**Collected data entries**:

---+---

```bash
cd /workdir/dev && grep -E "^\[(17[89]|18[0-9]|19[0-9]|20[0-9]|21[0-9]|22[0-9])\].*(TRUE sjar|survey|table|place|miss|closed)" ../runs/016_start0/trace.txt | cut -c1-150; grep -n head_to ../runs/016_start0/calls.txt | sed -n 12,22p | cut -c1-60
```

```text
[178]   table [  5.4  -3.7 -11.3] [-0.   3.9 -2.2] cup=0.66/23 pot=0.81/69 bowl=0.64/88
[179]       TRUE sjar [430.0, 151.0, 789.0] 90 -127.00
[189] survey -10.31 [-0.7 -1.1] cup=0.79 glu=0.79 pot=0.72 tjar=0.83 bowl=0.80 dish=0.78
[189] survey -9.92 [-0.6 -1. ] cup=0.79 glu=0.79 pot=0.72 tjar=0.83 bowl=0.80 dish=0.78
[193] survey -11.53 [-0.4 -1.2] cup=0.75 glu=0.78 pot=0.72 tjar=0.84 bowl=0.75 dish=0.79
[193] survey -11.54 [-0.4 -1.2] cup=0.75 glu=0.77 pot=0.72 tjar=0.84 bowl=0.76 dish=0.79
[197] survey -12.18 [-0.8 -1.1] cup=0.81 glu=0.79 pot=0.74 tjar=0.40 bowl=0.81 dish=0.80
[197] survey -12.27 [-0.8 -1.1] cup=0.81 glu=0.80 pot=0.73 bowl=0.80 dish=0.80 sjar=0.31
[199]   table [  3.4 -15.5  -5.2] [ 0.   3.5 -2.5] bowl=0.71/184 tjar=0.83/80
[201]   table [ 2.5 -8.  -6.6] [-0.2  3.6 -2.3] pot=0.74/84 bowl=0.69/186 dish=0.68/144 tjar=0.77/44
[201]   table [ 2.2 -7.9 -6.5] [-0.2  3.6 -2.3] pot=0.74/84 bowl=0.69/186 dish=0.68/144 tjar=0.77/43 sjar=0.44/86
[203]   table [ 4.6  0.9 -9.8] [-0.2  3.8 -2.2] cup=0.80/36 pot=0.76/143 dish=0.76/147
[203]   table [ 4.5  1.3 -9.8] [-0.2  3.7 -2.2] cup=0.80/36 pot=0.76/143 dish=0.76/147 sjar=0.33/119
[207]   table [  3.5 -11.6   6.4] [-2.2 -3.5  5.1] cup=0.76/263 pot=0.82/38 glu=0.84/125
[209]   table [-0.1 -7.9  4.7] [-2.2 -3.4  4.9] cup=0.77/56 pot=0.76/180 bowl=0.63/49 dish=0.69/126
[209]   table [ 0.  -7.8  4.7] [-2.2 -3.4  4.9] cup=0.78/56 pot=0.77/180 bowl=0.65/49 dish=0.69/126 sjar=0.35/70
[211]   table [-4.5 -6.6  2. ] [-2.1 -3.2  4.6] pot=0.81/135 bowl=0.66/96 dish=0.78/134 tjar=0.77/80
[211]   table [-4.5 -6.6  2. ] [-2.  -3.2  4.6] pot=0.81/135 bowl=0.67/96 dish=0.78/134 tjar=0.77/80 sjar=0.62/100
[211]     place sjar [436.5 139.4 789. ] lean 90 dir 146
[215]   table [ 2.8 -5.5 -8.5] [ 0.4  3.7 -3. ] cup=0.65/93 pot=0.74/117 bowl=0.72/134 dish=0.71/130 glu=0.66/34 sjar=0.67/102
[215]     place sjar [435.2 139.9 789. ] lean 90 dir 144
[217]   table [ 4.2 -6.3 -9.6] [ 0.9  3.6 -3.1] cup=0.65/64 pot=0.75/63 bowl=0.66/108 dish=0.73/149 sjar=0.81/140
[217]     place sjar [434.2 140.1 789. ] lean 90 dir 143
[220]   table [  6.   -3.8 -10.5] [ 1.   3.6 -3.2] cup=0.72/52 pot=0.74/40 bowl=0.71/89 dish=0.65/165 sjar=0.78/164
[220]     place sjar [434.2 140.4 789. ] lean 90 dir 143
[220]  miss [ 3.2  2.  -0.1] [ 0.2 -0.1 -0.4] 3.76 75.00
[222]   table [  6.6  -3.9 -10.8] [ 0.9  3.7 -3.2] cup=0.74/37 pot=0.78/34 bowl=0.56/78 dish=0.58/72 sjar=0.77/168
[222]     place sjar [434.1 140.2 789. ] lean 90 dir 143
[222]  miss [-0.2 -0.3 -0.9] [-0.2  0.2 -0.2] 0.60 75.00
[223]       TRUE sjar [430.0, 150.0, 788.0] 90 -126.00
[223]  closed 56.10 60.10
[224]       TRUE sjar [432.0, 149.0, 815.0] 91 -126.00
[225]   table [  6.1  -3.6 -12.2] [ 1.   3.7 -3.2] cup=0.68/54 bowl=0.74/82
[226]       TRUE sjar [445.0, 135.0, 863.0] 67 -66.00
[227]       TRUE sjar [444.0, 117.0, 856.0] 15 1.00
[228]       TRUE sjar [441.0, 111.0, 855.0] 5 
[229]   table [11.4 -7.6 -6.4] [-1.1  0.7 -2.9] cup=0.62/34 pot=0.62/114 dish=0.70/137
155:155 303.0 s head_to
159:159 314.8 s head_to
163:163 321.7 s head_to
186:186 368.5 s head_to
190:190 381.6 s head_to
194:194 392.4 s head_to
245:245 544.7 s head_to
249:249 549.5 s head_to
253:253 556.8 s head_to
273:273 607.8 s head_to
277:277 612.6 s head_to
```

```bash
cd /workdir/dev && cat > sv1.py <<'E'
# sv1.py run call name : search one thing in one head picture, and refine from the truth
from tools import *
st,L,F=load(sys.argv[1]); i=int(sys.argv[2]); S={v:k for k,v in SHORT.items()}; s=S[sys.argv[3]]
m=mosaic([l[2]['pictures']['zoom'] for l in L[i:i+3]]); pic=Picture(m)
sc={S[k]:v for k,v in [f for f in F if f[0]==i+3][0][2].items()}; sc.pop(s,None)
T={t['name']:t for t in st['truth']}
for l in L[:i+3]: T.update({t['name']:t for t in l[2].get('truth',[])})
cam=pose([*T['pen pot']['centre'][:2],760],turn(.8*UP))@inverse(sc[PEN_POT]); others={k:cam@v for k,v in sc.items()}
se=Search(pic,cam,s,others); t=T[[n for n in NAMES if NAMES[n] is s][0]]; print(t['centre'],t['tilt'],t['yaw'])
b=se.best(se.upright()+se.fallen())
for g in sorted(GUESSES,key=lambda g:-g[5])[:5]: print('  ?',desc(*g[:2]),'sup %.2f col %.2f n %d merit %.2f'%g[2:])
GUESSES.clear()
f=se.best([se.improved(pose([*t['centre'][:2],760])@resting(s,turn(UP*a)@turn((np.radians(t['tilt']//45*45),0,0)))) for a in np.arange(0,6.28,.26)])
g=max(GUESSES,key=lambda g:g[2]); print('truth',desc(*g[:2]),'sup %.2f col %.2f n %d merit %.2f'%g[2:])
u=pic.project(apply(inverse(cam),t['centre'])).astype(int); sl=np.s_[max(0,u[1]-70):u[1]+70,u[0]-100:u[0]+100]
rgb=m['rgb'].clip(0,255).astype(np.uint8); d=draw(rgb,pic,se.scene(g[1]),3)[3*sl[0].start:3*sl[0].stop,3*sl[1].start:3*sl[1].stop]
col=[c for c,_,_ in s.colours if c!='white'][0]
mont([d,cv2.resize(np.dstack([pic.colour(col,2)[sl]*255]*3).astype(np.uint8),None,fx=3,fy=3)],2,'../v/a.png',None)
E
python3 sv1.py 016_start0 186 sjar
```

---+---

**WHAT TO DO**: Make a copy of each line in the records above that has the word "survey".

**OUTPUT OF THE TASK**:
cd /workdir/dev && grep -E "^\[(17[89]|18[0-9]|19[0-9]|20[0-9]|21[0-9]|22[0-9])\].*(TRUE sjar|survey|table|place|miss|closed)" ../runs/016_start0/trace.txt | cut -c1-150; grep -n head_to ../runs/016_start0/calls.txt | sed -n 12,22p | cut -c1-60
[189] survey -10.31 [-0.7 -1.1] cup=0.79 glu=0.79 pot=0.72 tjar=0.83 bowl=0.80 dish=0.78
[189] survey -9.92 [-0.6 -1. ] cup=0.79 glu=0.79 pot=0.72 tjar=0.83 bowl=0.80 dish=0.78
[193] survey -11.53 [-0.4 -1.2] cup=0.75 glu=0.78 pot=0.72 tjar=0.84 bowl=0.75 dish=0.79
[193] survey -11.54 [-0.4 -1.2] cup=0.75 glu=0.77 pot=0.72 tjar=0.84 bowl=0.76 dish=0.79
[197] survey -12.18 [-0.8 -1.1] cup=0.81 glu=0.79 pot=0.74 tjar=0.40 bowl=0.81 dish=0.80
[197] survey -12.27 [-0.8 -1.1] cup=0.81 glu=0.80 pot=0.73 bowl=0.80 dish=0.80 sjar=0.31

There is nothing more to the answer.